During my senior year in high school, I was fairly concerned about getting into college as well as which college I would attend. For many, final application deadlines to college will arrive soon.
There is one important discussion that I will suggest needs to take place regarding college: what you expect to pay and what, besides a slip of paper, do you expect to get in return for your hard-earned dollars. As some of the protestors of Occupy Wall Street will tell, just getting a degree does not entitle you to a good-paying job. It may increase your chances of qualifying for certain positions.
In this environment, it makes sense to shop smart when it comes to higher education. This could mean looking at in-state public schools or schools that will grant an in-state rate if you live in a closely neighboring state rather than some of the pricier private higher education options. The lower cost schools could provide a potential for receiving a larger return on your educational dollar spent.

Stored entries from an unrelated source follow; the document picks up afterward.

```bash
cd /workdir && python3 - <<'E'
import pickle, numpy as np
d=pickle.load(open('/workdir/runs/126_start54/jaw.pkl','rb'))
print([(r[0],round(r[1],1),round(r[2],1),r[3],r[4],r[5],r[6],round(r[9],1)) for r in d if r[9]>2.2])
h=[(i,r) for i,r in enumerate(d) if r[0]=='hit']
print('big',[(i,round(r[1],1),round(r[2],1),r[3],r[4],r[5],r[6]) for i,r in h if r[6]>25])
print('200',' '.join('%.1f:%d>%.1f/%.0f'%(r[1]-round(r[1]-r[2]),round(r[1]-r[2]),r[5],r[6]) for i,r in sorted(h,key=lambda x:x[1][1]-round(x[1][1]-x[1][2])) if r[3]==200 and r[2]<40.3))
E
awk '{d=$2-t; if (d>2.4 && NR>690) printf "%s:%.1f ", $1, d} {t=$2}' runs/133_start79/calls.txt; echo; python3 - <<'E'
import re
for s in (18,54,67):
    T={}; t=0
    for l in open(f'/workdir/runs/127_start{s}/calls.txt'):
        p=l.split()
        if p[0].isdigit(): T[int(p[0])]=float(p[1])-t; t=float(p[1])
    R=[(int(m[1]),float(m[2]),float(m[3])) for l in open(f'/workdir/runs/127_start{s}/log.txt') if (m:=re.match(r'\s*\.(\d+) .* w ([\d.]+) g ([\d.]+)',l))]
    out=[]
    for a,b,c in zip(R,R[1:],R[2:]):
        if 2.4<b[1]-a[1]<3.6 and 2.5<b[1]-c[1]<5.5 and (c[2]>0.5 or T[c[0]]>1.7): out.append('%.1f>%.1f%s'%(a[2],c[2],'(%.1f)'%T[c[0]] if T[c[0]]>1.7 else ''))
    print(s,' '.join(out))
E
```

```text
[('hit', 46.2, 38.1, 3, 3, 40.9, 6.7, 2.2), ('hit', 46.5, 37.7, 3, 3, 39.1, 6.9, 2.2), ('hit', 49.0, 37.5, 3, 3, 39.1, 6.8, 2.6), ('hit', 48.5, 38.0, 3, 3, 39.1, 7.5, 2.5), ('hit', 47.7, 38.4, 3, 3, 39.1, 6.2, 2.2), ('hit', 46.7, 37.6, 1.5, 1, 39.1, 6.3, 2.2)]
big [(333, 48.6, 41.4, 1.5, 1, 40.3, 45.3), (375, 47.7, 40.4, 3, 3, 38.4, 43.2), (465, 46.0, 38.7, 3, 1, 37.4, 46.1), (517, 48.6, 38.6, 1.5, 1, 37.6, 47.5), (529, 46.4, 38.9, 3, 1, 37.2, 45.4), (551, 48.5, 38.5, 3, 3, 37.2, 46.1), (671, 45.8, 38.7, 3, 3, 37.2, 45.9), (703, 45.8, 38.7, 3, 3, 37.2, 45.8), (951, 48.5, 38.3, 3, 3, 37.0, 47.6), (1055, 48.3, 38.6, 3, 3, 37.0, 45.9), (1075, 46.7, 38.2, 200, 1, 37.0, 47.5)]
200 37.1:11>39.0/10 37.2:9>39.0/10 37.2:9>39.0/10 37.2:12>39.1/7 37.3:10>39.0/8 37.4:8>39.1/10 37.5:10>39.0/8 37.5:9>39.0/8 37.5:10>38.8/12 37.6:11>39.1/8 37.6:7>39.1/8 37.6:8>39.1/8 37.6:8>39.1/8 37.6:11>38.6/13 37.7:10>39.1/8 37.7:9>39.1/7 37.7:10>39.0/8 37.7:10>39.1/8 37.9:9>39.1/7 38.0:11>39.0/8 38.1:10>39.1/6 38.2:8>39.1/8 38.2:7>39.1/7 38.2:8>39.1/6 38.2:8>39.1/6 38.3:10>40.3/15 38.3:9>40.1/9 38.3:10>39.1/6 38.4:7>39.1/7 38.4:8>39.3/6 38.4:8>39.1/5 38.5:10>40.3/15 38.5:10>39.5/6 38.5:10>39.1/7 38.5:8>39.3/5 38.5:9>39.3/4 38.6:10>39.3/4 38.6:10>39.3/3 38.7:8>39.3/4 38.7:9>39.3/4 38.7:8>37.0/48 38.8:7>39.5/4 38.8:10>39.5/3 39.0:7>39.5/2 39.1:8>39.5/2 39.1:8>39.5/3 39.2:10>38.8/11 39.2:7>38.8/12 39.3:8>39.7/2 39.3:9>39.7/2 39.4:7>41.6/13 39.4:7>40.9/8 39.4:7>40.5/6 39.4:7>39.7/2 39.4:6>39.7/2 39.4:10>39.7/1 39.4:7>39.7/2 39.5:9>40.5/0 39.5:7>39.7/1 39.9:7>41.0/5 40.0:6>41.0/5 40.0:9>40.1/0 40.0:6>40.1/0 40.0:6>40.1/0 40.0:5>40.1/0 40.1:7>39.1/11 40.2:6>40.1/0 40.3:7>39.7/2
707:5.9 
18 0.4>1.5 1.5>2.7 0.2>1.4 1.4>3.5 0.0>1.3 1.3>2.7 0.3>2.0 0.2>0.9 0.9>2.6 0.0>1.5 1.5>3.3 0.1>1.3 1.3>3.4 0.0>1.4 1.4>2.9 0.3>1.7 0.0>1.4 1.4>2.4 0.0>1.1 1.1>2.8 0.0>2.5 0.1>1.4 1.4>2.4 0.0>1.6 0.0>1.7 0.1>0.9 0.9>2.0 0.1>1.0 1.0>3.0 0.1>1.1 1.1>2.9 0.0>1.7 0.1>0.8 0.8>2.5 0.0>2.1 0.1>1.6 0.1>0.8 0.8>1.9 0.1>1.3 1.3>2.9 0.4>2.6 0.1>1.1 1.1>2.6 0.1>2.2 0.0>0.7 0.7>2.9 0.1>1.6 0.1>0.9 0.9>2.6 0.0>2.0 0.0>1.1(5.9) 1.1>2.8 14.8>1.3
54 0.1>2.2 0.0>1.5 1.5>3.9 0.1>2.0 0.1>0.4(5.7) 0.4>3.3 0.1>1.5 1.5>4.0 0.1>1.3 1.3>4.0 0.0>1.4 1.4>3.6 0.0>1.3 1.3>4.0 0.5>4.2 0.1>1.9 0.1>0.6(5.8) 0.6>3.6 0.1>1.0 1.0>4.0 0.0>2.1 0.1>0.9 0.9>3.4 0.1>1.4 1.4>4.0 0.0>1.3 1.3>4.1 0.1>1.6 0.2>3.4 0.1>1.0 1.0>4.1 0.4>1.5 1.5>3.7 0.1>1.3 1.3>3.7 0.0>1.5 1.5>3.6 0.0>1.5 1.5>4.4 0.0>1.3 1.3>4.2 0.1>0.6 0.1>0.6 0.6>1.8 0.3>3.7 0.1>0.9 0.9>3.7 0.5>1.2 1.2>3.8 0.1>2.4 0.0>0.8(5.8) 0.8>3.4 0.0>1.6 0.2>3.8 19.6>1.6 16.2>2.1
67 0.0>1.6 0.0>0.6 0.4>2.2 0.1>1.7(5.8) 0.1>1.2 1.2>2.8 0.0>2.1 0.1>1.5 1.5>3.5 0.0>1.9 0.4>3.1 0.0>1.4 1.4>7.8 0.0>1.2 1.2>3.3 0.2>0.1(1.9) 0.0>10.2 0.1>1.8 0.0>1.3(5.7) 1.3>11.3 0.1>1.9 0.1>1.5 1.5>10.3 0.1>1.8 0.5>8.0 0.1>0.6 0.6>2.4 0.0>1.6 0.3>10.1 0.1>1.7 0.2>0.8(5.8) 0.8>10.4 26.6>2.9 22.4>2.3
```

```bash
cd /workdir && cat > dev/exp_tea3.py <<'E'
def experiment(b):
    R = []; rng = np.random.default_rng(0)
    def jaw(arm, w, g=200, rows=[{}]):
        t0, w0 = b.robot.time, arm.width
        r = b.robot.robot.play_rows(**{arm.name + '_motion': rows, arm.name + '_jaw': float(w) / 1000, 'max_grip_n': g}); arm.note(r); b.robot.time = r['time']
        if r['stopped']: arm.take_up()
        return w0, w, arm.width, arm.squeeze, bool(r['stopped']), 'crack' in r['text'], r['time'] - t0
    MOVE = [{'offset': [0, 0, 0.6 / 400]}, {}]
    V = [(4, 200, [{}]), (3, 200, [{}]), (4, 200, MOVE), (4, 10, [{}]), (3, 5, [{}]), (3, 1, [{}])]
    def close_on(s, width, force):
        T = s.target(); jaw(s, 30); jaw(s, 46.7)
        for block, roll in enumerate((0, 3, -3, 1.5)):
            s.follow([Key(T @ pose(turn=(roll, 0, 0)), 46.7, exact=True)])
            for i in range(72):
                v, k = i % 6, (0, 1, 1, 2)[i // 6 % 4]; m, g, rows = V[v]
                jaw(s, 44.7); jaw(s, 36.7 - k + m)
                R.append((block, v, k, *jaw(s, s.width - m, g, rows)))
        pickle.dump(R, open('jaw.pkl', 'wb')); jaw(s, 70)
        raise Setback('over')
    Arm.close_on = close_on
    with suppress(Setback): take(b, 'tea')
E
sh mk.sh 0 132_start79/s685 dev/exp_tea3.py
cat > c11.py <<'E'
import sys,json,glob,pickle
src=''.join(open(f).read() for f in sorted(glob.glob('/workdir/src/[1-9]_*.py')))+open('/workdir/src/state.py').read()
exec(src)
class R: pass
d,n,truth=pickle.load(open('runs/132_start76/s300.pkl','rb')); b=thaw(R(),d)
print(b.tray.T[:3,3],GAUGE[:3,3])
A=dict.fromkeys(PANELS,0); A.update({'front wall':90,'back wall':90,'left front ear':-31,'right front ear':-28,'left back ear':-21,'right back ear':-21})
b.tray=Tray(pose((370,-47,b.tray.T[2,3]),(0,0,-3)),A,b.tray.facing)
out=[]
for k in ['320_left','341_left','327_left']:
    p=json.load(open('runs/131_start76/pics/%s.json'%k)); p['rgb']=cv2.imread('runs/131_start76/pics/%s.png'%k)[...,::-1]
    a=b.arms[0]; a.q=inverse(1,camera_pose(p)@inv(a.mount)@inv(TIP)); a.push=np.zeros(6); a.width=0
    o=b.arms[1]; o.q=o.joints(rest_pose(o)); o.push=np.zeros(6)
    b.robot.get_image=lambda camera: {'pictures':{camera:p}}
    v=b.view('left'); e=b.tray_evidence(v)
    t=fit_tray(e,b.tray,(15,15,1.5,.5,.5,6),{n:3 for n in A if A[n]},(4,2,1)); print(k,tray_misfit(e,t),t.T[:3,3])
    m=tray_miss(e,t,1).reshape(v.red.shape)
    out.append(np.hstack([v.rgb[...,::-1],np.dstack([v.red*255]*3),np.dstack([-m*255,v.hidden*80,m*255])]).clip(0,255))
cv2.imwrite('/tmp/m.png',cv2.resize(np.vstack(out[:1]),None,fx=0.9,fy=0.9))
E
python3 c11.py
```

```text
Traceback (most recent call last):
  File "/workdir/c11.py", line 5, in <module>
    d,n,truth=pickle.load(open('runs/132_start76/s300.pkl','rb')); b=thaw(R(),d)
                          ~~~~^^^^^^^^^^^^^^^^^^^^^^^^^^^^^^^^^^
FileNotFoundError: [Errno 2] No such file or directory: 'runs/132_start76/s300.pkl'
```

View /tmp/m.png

Another thing to consider is the major. Chances are that the average engineer will make more than the average artist. One has to question the financial wisdom of spending significant amounts of money in hopes of a career that will lead to a lower than average income. If you earn significantly more than the average person, chances are that you will consider your college education dollars well spent.
This is not to say that money is the only factor when it comes to education, but given the skyrocketing costs of higher education, it is a significant one for many. My suggestion is that you have a family discussion regarding the costs and probable outcomes regarding the decisions you make before falling in love with any particular college. The “dividends” resulting from the discussion(s) could be quite substantial and chances are that your child will thank you later on in life for having them.